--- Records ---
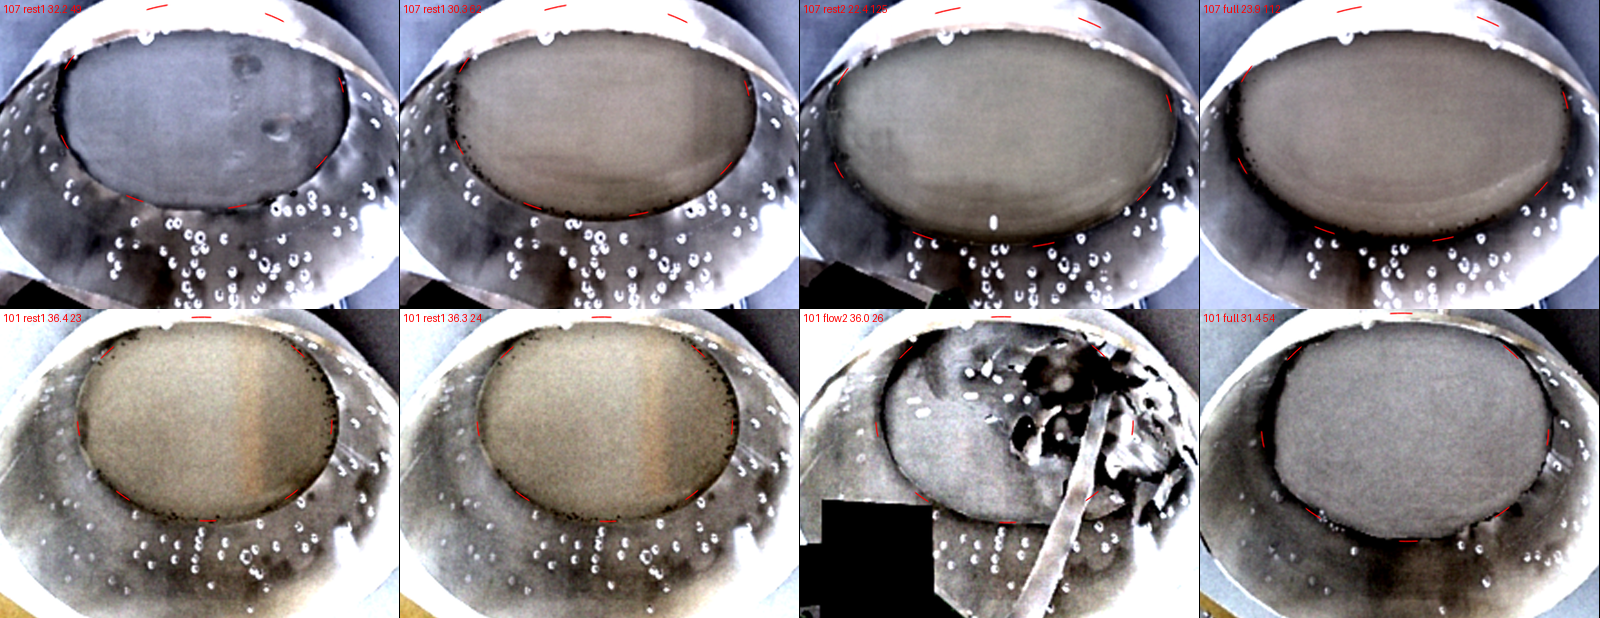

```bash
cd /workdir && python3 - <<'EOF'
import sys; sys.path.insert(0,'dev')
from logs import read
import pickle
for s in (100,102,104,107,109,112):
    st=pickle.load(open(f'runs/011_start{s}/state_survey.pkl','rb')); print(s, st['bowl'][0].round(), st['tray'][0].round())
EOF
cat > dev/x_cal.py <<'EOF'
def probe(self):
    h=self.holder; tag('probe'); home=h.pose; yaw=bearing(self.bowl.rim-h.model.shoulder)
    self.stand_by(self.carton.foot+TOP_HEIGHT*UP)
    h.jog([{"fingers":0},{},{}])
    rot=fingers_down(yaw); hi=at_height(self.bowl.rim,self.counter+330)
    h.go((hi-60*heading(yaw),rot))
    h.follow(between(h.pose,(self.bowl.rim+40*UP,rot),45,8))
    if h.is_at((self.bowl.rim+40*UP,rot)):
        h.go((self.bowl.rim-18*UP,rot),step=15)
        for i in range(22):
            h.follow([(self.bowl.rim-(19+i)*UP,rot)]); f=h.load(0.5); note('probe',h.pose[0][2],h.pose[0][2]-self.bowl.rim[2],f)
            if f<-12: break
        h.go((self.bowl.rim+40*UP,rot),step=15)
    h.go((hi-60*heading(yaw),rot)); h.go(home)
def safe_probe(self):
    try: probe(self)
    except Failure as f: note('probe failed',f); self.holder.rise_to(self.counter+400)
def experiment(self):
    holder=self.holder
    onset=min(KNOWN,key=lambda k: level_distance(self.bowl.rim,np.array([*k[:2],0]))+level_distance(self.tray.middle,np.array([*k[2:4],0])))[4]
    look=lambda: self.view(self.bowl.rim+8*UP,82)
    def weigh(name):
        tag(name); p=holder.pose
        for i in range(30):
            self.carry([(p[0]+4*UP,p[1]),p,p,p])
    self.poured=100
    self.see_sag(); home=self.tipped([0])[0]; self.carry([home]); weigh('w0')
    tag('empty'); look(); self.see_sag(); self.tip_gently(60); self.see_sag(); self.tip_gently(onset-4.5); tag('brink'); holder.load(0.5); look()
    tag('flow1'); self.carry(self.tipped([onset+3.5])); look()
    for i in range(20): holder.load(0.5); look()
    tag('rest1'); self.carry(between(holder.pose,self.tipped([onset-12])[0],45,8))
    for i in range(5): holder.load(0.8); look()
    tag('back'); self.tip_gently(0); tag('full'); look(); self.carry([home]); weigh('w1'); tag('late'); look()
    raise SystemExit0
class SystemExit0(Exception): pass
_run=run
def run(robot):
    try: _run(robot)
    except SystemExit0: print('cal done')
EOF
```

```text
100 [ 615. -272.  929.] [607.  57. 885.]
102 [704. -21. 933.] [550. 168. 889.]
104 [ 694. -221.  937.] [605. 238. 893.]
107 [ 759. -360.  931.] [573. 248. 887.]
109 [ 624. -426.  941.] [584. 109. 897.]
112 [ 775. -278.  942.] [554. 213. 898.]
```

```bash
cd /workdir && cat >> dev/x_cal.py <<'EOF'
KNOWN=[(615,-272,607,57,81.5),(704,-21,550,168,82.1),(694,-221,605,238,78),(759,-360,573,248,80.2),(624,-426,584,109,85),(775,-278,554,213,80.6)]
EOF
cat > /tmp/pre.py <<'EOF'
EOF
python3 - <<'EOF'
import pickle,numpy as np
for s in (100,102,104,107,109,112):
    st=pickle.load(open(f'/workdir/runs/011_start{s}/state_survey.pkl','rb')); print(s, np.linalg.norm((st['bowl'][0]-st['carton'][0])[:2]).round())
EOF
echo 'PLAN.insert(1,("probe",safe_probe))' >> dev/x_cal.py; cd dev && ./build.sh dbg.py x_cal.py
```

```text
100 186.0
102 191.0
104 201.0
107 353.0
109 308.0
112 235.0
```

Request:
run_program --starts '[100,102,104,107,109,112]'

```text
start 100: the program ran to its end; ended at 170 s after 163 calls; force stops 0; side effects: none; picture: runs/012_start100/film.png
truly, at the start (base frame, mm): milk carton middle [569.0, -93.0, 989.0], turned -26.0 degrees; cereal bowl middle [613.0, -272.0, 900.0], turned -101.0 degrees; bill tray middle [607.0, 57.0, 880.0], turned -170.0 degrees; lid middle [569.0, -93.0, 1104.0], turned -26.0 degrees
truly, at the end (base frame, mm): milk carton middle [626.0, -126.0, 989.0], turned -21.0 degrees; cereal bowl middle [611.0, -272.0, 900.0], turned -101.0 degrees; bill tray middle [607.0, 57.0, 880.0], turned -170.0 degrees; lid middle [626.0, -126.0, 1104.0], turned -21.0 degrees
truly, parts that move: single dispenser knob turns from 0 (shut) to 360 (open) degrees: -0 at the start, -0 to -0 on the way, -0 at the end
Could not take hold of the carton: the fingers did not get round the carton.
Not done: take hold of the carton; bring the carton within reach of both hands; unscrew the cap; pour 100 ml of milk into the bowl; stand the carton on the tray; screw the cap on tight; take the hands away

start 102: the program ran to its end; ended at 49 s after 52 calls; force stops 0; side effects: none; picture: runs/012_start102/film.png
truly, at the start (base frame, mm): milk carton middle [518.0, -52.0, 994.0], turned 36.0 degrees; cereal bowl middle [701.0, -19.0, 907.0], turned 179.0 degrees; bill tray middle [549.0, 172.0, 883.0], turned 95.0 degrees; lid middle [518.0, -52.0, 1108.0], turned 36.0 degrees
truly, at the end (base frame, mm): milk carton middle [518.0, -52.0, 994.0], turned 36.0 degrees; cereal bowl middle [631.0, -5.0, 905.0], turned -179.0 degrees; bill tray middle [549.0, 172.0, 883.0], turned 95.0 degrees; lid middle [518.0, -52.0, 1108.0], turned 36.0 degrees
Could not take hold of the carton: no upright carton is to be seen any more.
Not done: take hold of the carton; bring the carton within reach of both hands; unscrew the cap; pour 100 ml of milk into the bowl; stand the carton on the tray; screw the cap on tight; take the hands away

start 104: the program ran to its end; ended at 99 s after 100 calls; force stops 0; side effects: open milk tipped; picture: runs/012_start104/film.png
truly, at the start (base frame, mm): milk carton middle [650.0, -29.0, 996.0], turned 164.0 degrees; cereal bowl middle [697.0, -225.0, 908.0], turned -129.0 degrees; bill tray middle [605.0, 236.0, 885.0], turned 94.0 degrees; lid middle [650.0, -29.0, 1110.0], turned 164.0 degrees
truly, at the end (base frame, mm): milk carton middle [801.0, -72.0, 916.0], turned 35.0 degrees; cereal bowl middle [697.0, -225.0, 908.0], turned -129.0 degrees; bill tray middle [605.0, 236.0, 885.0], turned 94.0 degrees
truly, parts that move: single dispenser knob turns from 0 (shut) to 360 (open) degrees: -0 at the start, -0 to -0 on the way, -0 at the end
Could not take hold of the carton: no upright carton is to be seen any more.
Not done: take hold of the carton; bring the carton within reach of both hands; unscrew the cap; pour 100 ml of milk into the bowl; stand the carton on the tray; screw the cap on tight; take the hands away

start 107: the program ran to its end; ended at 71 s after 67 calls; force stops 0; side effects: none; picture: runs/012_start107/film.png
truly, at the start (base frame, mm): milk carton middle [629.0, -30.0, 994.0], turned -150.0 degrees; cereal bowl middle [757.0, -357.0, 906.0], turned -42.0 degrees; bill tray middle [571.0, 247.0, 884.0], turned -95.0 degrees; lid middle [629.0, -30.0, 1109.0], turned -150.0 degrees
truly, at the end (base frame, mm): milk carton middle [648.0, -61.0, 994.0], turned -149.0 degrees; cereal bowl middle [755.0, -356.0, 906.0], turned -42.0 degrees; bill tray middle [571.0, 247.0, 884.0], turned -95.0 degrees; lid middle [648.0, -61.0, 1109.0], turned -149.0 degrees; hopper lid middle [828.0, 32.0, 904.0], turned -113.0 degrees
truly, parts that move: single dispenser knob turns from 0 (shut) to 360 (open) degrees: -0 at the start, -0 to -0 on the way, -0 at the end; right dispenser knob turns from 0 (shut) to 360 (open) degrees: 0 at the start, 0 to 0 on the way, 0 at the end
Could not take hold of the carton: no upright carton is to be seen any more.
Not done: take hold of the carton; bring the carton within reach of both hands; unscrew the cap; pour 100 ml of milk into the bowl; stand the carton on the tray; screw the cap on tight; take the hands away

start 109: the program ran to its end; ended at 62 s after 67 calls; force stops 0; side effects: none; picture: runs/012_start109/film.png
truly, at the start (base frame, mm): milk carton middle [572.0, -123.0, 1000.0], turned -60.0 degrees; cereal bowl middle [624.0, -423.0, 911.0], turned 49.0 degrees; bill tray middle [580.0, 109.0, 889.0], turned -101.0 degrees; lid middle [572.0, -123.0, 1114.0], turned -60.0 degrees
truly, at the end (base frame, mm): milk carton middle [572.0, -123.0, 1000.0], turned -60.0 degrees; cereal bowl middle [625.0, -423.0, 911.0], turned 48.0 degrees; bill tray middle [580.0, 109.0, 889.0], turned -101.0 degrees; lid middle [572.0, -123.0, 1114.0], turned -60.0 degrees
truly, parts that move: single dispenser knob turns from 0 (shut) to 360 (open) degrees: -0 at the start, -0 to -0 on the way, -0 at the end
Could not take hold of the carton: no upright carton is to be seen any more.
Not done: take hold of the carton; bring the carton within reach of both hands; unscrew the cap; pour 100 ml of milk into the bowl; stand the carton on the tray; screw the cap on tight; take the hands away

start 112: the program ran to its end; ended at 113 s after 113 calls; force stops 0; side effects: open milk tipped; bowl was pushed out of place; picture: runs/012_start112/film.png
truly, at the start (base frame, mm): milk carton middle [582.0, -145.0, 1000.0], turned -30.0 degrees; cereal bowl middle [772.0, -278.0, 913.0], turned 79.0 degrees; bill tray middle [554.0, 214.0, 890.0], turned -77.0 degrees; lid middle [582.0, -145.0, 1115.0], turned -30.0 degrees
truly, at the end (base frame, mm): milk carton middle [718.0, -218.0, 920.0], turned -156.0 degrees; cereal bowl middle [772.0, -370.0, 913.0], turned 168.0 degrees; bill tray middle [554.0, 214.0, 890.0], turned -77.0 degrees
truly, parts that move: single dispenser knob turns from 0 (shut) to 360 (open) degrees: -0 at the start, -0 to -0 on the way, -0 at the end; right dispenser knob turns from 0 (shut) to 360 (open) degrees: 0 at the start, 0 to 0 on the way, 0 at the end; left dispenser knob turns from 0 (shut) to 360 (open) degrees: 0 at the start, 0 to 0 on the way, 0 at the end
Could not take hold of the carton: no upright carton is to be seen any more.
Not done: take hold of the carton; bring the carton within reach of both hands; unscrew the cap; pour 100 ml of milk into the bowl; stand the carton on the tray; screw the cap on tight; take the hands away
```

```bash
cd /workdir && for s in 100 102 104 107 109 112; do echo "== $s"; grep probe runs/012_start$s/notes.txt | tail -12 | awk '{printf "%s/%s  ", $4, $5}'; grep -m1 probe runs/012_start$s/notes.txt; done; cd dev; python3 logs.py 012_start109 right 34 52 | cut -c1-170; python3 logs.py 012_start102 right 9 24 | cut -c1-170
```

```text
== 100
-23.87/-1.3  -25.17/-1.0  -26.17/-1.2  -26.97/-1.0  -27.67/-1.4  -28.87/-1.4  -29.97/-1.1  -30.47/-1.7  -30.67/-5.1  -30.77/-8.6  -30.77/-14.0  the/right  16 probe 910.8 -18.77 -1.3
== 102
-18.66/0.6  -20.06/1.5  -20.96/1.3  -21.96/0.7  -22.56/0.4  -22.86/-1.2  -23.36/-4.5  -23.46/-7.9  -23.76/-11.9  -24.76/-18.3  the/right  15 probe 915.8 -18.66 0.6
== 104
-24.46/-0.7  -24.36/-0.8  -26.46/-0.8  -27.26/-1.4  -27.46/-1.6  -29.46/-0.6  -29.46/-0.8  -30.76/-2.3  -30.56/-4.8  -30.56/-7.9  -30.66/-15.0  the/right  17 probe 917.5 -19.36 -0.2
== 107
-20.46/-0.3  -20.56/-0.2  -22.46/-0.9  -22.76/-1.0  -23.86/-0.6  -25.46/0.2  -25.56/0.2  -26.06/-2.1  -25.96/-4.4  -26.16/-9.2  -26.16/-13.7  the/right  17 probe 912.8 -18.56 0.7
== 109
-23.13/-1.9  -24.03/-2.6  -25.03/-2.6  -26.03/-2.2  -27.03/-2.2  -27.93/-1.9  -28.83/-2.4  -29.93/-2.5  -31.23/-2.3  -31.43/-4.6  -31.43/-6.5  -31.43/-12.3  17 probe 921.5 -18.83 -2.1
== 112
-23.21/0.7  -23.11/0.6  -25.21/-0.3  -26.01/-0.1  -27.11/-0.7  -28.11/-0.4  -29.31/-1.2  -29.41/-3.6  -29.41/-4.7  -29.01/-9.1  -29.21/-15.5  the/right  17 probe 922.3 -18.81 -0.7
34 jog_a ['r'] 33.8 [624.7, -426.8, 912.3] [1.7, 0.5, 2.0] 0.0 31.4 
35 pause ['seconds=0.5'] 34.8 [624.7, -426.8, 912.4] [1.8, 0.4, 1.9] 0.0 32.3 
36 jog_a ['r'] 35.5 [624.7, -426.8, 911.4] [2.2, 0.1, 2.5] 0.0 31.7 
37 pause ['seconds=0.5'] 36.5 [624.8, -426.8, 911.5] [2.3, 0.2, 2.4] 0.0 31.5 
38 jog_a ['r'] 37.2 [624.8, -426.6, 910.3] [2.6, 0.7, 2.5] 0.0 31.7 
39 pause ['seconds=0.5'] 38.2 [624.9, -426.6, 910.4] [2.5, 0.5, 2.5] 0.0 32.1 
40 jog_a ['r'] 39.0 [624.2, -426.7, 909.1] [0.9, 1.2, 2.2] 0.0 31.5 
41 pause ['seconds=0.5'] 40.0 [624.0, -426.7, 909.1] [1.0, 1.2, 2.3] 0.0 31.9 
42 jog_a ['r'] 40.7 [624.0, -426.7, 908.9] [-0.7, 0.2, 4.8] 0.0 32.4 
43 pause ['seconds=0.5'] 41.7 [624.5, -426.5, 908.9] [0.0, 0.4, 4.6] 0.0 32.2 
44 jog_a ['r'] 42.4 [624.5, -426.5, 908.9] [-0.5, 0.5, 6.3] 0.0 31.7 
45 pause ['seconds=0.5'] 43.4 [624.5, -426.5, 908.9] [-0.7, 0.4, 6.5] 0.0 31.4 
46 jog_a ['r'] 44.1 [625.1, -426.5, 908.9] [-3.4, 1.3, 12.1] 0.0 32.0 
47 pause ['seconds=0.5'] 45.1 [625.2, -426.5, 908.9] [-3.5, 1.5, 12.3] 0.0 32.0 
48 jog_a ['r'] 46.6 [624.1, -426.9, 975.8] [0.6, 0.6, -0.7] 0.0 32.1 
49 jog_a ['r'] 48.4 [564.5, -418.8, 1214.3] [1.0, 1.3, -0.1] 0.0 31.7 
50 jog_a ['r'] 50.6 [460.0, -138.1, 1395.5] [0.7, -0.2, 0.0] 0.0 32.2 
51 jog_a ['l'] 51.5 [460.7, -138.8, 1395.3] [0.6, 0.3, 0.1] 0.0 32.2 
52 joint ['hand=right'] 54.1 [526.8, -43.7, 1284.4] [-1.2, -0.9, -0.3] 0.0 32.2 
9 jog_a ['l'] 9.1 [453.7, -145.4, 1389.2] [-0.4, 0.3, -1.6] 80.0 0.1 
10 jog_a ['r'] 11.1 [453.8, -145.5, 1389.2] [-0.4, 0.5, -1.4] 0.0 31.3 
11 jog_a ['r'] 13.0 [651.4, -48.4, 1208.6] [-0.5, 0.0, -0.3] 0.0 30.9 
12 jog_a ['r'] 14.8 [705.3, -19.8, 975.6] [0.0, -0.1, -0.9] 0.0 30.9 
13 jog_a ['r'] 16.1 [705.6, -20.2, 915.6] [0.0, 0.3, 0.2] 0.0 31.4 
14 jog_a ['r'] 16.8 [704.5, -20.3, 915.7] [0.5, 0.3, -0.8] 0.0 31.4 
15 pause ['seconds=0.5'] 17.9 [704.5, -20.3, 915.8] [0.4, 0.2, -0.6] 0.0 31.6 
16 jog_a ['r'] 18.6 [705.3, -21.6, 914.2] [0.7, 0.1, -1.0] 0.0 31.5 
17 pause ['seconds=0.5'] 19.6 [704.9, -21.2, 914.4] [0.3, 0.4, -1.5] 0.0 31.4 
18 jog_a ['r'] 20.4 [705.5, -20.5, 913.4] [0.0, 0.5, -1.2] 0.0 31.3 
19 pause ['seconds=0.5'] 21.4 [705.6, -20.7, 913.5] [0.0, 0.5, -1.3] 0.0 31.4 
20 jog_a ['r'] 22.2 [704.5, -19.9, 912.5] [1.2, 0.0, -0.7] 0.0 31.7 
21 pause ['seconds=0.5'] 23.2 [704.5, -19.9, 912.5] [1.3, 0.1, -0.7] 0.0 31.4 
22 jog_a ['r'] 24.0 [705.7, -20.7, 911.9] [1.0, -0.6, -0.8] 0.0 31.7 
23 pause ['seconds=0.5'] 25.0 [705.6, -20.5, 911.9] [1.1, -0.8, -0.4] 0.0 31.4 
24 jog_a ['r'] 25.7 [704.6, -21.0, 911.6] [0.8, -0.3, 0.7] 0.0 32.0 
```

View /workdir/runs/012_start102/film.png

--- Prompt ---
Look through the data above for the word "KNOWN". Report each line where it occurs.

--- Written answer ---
    onset=min(KNOWN,key=lambda k: level_distance(self.bowl.rim,np.array([*k[:2],0]))+level_distance(self.tray.middle,np.array([*k[2:4],0])))[4]
KNOWN=[(615,-272,607,57,81.5),(704,-21,550,168,82.1),(694,-221,605,238,78),(759,-360,573,248,80.2),(624,-426,584,109,85),(775,-278,554,213,80.6)]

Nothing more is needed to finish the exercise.